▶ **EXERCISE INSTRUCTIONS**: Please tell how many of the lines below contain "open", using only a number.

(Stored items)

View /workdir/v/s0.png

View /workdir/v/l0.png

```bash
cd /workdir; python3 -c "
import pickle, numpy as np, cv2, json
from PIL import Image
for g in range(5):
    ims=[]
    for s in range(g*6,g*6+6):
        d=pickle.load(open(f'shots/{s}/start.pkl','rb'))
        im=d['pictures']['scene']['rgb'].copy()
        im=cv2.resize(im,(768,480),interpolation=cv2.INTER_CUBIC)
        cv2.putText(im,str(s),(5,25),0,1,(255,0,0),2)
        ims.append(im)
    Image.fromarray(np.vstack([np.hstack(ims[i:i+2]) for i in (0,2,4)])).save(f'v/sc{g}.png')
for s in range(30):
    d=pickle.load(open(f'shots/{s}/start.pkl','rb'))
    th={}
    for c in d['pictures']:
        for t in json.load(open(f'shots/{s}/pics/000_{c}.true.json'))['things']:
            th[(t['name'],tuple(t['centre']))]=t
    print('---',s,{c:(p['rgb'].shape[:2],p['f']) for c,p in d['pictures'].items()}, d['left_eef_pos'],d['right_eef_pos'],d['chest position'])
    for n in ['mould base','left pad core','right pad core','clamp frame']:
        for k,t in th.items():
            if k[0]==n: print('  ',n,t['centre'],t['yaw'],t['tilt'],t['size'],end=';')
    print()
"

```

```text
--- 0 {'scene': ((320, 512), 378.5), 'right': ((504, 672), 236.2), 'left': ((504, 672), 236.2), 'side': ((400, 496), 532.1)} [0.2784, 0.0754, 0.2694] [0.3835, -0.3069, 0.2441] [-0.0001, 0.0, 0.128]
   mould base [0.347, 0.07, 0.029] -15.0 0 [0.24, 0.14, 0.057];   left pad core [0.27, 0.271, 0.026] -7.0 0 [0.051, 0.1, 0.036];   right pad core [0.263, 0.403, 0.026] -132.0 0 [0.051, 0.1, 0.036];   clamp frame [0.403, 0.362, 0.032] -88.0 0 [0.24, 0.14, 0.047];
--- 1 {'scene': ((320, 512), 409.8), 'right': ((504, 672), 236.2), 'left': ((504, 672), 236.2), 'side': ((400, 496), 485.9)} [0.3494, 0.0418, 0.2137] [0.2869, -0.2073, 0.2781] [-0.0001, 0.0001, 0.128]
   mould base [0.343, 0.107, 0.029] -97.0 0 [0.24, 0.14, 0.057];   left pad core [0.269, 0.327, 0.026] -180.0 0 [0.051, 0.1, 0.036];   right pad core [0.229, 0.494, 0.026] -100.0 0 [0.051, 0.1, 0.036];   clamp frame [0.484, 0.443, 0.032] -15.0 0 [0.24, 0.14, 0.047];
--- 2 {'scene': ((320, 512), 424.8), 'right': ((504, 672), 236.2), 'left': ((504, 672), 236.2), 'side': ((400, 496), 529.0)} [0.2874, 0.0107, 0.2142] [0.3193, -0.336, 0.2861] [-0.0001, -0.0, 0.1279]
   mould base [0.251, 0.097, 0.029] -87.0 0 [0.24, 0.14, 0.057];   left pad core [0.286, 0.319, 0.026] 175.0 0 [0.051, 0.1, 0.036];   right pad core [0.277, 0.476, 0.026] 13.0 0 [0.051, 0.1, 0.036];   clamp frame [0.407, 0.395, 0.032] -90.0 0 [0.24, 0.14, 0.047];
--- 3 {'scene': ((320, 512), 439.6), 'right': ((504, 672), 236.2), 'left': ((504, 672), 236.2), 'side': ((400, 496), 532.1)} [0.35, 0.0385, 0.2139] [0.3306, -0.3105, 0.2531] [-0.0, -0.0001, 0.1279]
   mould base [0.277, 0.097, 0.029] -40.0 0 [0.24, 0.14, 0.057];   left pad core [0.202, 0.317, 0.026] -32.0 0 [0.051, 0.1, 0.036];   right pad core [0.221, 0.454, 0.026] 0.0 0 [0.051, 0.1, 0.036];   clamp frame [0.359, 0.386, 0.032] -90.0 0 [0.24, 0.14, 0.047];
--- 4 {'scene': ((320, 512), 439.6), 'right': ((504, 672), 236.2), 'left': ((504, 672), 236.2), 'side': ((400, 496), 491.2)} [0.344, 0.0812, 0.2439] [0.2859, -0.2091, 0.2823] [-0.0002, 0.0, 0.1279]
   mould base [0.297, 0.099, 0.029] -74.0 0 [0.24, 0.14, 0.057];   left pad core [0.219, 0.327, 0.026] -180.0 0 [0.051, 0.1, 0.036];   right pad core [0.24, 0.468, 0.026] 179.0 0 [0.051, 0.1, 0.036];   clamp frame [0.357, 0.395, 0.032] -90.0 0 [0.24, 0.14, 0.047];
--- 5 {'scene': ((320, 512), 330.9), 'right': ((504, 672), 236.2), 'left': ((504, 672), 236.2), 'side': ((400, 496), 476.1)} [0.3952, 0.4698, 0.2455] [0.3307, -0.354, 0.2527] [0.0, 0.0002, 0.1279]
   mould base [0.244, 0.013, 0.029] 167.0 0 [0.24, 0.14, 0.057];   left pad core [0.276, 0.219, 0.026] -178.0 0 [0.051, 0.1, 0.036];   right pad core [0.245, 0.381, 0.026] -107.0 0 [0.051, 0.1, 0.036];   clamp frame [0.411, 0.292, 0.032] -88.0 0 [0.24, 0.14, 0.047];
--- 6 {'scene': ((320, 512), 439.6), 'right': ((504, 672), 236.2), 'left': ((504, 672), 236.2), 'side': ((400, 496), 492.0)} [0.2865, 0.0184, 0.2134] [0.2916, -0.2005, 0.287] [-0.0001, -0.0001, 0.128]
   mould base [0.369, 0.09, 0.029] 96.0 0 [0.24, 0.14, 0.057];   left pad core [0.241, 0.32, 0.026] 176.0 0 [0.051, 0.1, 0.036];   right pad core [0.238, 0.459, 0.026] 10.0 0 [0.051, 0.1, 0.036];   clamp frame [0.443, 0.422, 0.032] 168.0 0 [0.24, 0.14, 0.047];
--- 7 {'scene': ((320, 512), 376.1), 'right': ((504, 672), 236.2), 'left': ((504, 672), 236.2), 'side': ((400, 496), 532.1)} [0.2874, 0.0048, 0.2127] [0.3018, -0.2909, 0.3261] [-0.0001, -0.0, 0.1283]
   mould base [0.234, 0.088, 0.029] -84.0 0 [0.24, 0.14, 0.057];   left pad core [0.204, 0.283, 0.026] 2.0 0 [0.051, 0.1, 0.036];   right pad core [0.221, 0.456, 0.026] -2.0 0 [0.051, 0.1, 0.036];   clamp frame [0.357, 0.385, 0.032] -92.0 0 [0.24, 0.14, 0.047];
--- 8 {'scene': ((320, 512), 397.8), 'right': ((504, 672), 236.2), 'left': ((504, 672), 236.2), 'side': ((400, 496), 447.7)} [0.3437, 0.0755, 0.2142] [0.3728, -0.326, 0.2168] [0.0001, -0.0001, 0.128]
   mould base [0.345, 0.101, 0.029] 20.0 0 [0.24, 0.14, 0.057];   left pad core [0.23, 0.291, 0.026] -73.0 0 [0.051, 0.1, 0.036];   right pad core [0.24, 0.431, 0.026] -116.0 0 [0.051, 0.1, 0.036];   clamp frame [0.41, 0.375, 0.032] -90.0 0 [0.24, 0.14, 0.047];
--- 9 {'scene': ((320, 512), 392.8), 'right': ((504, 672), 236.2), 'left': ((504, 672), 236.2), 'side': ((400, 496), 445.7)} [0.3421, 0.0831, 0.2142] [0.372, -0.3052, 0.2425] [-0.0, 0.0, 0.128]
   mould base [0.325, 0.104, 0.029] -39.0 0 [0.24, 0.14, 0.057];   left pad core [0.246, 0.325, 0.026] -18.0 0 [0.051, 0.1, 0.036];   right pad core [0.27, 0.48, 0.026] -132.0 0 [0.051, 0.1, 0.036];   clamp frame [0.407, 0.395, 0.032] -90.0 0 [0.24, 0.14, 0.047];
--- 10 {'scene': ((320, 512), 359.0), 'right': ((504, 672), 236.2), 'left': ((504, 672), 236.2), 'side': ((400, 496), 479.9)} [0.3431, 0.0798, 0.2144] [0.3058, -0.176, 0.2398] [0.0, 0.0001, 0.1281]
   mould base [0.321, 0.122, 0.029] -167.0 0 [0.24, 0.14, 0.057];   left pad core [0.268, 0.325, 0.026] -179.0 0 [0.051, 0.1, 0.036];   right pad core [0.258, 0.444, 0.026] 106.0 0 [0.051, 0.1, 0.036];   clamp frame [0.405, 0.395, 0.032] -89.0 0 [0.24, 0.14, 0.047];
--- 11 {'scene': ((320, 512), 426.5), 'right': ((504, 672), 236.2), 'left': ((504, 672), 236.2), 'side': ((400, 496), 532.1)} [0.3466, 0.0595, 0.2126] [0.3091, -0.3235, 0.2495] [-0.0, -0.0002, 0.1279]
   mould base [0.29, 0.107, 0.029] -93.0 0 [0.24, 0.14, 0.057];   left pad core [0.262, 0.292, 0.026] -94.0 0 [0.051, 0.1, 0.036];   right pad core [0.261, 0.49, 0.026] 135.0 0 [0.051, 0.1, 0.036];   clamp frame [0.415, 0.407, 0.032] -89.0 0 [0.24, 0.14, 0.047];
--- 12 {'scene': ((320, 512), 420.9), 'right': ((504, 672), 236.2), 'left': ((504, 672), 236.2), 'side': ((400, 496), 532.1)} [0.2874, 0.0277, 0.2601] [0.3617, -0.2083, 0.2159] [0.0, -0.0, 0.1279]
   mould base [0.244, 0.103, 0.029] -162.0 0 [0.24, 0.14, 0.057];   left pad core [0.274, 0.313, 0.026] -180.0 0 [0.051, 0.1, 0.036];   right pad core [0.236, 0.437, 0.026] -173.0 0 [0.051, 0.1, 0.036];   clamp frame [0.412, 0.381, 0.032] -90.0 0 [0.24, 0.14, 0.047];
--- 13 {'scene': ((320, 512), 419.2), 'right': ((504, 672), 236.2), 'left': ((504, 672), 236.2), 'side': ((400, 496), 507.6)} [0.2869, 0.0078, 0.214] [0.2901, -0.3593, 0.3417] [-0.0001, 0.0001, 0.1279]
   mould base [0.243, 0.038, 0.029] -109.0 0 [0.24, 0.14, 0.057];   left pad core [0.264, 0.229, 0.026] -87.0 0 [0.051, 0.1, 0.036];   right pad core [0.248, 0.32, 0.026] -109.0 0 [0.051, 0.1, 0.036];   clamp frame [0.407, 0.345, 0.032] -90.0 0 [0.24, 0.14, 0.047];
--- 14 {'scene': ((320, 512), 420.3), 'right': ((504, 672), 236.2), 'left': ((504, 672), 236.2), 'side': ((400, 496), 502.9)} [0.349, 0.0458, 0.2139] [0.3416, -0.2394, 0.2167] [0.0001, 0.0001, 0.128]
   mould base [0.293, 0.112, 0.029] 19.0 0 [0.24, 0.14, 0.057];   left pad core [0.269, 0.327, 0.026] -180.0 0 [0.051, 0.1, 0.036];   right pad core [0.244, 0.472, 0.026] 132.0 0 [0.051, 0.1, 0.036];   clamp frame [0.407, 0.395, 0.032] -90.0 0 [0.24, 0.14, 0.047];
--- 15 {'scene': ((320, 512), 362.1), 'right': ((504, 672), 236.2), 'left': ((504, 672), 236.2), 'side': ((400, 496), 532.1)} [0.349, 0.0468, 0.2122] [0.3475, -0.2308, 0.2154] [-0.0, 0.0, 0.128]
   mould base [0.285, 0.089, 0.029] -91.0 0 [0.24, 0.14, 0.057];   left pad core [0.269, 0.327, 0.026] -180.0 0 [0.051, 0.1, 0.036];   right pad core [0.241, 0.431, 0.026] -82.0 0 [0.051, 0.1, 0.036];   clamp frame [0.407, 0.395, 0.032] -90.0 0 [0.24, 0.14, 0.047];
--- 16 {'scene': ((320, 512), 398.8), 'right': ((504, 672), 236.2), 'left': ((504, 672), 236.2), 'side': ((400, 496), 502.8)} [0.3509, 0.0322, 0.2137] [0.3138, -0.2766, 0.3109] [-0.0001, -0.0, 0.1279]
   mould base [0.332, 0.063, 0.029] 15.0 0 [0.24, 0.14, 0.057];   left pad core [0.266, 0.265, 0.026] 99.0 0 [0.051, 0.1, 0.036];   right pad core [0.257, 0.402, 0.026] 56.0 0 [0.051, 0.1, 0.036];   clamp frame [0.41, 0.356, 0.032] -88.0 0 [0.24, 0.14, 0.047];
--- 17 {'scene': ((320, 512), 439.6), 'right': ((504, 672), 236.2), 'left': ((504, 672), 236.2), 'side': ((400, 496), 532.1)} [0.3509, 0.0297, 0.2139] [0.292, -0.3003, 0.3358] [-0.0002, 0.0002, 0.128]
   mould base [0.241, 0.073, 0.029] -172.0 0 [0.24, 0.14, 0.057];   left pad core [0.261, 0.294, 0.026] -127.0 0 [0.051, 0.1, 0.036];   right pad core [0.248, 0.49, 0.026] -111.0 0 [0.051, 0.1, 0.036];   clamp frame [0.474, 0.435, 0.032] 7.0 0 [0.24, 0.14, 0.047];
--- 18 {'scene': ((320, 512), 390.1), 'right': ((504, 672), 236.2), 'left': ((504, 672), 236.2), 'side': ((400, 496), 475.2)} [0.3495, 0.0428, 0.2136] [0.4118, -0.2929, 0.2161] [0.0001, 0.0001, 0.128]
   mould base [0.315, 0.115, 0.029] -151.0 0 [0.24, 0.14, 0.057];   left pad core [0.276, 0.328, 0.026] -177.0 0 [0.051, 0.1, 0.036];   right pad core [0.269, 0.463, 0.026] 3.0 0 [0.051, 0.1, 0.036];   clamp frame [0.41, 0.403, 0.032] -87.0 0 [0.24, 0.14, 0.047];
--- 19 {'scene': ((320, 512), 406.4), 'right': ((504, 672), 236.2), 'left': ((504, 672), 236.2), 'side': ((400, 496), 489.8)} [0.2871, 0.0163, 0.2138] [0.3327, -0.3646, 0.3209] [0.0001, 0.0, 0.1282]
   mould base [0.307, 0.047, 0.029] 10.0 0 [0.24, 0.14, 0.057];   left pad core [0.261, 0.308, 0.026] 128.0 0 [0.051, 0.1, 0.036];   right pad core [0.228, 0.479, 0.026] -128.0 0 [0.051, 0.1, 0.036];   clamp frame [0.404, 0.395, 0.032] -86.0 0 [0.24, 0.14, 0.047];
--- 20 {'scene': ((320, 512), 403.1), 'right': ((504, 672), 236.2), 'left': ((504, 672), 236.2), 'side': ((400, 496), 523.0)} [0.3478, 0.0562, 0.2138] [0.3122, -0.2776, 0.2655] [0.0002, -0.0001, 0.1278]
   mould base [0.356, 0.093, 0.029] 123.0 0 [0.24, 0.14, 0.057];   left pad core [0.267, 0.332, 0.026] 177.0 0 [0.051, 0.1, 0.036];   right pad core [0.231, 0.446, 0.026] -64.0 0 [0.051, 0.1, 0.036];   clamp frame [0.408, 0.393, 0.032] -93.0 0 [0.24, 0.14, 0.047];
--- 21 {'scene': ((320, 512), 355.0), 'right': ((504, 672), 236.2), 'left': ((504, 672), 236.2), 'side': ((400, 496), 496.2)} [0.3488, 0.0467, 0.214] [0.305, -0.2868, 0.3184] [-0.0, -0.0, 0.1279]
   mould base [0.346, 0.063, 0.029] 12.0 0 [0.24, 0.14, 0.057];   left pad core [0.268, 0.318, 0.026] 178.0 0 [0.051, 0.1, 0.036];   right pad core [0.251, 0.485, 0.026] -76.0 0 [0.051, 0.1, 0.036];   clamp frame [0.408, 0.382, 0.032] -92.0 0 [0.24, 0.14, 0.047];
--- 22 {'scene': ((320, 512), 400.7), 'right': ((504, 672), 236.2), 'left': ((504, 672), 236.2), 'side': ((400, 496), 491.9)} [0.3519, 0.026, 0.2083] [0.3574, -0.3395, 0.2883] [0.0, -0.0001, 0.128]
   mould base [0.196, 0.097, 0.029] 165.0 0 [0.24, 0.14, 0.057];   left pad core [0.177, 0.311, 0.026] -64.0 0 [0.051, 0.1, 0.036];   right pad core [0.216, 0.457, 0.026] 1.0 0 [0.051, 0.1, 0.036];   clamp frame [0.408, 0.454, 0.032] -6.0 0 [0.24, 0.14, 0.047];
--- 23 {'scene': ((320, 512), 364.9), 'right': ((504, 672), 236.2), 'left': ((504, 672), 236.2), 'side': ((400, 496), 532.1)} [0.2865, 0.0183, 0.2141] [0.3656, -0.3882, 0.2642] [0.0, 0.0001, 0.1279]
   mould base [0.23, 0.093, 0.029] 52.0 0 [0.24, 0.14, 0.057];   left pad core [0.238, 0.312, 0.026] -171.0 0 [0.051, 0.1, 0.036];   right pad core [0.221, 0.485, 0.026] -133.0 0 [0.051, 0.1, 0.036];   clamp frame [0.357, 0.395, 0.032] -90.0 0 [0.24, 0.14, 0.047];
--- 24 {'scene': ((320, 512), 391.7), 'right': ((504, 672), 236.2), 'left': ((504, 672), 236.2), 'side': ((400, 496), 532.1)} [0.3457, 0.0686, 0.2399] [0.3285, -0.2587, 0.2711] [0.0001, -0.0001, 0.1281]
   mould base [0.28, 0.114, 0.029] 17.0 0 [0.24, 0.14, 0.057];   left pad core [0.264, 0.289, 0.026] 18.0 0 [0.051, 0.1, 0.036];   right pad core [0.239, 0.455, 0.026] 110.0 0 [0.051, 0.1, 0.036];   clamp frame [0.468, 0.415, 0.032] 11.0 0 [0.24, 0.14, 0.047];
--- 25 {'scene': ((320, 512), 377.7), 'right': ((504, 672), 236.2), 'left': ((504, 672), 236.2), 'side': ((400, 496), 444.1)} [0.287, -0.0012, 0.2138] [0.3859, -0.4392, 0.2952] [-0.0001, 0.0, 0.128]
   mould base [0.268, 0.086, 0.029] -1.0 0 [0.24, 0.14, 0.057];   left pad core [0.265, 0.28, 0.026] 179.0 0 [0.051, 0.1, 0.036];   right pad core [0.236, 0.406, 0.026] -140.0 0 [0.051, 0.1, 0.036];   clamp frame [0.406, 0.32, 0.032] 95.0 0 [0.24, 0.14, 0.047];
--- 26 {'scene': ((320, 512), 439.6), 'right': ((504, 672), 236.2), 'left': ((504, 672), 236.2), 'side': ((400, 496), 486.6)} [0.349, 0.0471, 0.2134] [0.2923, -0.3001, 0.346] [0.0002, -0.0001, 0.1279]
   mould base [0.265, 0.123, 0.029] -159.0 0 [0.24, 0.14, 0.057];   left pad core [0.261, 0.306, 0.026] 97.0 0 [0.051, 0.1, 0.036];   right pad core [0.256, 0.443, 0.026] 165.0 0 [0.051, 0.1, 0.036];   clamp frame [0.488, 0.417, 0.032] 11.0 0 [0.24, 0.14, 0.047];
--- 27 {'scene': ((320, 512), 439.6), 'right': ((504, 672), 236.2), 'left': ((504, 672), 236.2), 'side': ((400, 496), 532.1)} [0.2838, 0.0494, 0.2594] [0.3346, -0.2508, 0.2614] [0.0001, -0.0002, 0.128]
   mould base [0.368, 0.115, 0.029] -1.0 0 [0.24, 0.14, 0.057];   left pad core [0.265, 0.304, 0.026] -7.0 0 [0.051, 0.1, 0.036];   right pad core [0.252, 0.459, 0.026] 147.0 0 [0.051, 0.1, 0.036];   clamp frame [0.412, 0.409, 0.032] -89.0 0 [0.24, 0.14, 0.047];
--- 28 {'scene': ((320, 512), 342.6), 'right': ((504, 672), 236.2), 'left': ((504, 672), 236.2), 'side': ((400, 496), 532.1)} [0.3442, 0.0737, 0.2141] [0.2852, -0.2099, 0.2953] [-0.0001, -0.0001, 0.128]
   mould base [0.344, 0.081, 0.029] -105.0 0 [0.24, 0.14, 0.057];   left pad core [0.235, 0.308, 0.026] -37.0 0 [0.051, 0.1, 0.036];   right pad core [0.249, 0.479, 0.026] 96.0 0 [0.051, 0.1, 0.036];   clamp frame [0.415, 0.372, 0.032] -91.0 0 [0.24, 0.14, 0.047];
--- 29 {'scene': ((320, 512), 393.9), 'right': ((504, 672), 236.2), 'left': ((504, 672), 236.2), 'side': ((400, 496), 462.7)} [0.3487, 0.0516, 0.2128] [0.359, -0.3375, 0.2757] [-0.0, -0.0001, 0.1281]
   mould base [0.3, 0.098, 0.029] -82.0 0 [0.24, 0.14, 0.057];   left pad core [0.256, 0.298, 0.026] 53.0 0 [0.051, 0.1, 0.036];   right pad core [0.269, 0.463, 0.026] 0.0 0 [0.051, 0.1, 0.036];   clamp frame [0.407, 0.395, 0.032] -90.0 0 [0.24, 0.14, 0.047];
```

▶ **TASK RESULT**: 3